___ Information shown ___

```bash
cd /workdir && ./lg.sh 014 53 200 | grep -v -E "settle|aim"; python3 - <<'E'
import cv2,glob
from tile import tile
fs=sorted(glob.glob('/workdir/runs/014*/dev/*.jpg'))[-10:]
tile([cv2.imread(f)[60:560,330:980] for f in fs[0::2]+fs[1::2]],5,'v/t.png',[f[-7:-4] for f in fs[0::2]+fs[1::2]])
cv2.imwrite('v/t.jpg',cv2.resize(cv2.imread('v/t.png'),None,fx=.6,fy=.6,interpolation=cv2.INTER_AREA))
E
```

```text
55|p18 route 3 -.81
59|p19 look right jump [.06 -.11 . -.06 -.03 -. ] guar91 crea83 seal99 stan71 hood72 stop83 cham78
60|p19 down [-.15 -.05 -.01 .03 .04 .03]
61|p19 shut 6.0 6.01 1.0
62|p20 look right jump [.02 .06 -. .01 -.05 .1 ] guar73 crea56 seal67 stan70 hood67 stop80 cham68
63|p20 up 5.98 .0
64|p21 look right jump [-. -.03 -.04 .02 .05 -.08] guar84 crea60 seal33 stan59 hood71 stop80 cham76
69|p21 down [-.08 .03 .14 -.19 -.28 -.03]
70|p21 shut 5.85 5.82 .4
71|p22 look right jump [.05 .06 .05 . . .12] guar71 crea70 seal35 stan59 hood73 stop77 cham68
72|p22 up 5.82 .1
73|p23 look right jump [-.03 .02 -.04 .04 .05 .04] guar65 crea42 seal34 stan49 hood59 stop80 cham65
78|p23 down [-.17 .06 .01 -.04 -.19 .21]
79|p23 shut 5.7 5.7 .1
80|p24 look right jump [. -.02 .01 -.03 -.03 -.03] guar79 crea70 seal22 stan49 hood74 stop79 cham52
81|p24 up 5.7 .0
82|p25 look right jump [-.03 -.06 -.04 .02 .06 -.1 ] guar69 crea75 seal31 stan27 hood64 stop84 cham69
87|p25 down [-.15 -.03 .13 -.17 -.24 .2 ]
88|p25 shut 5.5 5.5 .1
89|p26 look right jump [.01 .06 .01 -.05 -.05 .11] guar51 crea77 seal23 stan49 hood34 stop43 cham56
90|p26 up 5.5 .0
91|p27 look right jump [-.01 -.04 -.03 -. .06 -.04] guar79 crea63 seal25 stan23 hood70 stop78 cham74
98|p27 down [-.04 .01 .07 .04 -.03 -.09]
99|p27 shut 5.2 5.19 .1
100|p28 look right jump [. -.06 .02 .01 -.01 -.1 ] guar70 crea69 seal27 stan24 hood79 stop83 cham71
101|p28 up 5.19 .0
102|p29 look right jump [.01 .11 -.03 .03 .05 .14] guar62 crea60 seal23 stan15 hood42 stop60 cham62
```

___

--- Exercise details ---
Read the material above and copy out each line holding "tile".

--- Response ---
from tile import tile
tile([cv2.imread(f)[60:560,330:980] for f in fs[0::2]+fs[1::2]],5,'v/t.png',[f[-7:-4] for f in fs[0::2]+fs[1::2]])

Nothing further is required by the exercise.